Brassy Blondes (Part II)

Photos courtesy of Google images

Joan Blondell.

Last time we reviewed two wonderful brassy blondes, Jean Harlow and Carole Lombard, each of which had their careers cut short due to early, tragic deaths. This week, our focus is on two gals who happily had much fuller lives, Joan Blondell and Ginger Rogers.
If you’re a fan of the Busby Berkeley “Gold Diggers” movies, you know Joan Blondell as the blonde with the big smile, blue eyes and the heart of gold. Usually playing the role as the leading lady’s best friend, she was cast as streetwise and sexy—the wisecracking dame who was a sucker for love.
Joan was born into show business. Her father was a vaudeville comic and Joan was on the stage from the time she was three-years-old. She traveled the circuit with her parents and joined up with a stock company when she was 17.
She was in several Broadway shows and was starring with James Cagney in “Penny Arcade” when she was signed by Warner Brothers to reprise her role in the movie version, “Sinners’ Holiday” (1930). Cagney and Blondell were given the leads and the film was a success. The two went on to make several more pictures together including “Public Enemy,” the film that made Cagney a major star. Throughout their long careers, Cagney and Blondell would remain fast friends.
Joan never quite rose to that same star level that Cagney enjoyed during her time at Warner’s, generally relegated to playing second leads in the gangster and musical pictures of the ‘30s. She was teamed with singing star Dick Powell in ten musicals alone. I guess they hit it off off-screen as well because the two were married during that time.
By 1939, Joan had left Warner Brothers to become an independent actress and, although her workload slowed considerably, she was able to find a wider variety of screen roles in straight comedy and drama. Three of her better roles were in “Topper Returns,” “Cry Havoc” and “A Tree Grows in Brooklyn.” In 1951, Joan received an Academy Award® nomination for “The Blue Veil,” co-starring with Jane Wyman. Her work in “The Cincinnati Kid” (1965) opposite longtime pal from the Warner days, Edward G. Robinson, was one of her best latter day parts.

Photos courtesy of Google images

Ginger Rogers.

She had tremendous success on the stage, including a musical version of “A Tree Grows in Brooklyn,” and did quite a lot of television work throughout the ‘50s, ‘60s and ‘70s. She was twice nominated for an Emmy for her role as ‘Lottie’ in the TV sitcom “Here Come the Brides.” Whether it was comedy or drama, large part or small, Joan Blondell was a hard-working gal who took whatever role was offered and made it her own. She was a one-of-a-kind and indeed a show business “trooper.” Joan Blondell died in 1979.
It’s impossible not to think Ginger Rogers when you think Fred Astaire.
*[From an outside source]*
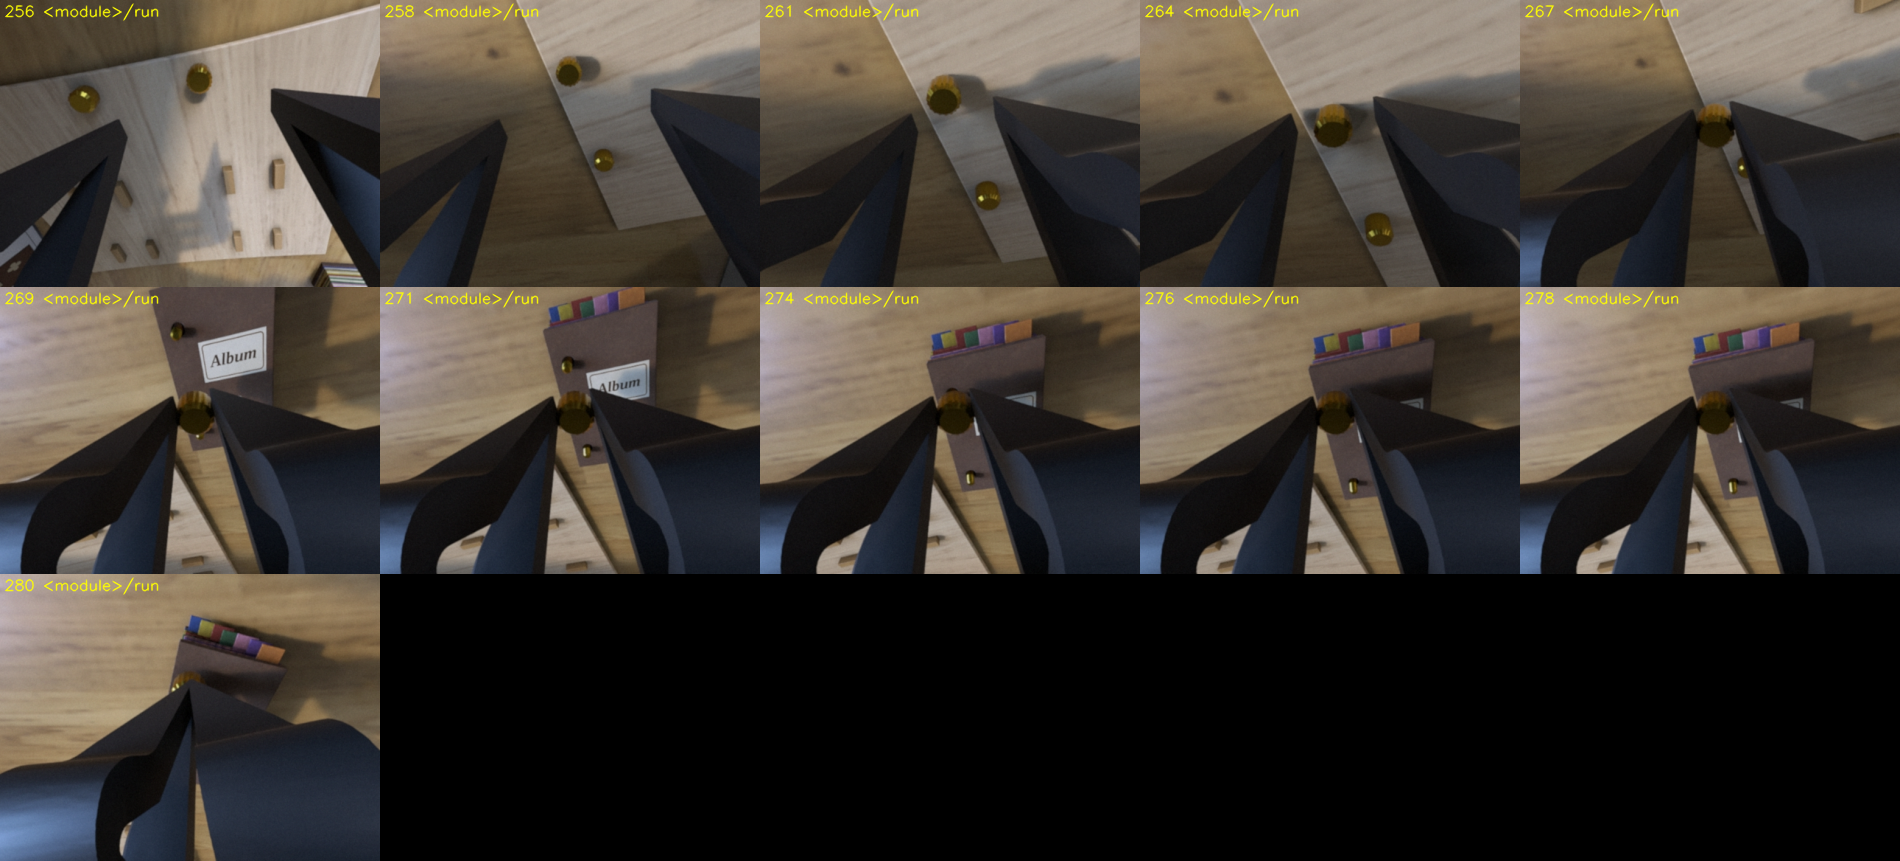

The two were the most famous dance partners in all of movie history—maybe of all history, period. Astaire and Rogers indeed go together like bread and butter, ham and eggs or Proctor and Gamble. But Ginger all by herself is pretty terrific and one of the true Brassy Blondes of the movies.
Born Virginia Katherine McMath in Independence, Missouri on July 16, 1911 to a hard-driving stage mother known as Lelee. It was Lelee who pushed her daughter into show business and guided her career for much of her life. Ginger won a Charleston dance contest in 1925 (age 14) and a 4-week contract on the Interstate circuit. She was in various vaudeville acts until she was 17, with her mother by her side to guide her. By the late ‘20s, she acquired an agent and she did several short films. She went to New York where she appeared on Broadway. Her first film was in 1929 in “A Night in a Dormitory” (1930).
Her breakout picture was “Gold Diggers of 1933.” Movie audiences loved her blonde beauty, brassy personality and her cute voice, and wanted more. Her solo of the tune “We’re in the Money,” sung partly in pig Latin, was a huge hit. She starred with Dick Powell in “Twenty Million Sweethearts” but once she was teamed with Fred Astaire in 1933, magic happened and her stardom skyrocketed. Astaire and Rogers proved to be one of the best movie couples ever to hit the silver screen, making a total of 10 musicals together, all but one (“The Barkleys of Broadway” for MGM in 1949) for RKO.
Ginger also appeared in some wonderful comedies on her own, such as “Bachelor Mother,” “Roxie Hart,” “5th Avenue Girl,” “The Major and the Minor” and “Monkey Business.” Once Ginger left RKO, she made several dramatic pictures but it was 1940’s “Kitty Foyle” (1940) that won her an Oscar for her portrayal. She continued to work in pictures, and on the stage, for decades until retiring in 1991. In 1995, Ginger died of natural causes in Rancho Mirage, California. She was 83.
Ginger Rogers, Joan Blondell, Carole Lombard and Jean Harlow. Those brassy, blonde and beautiful babes of the ‘30s. Bless them all.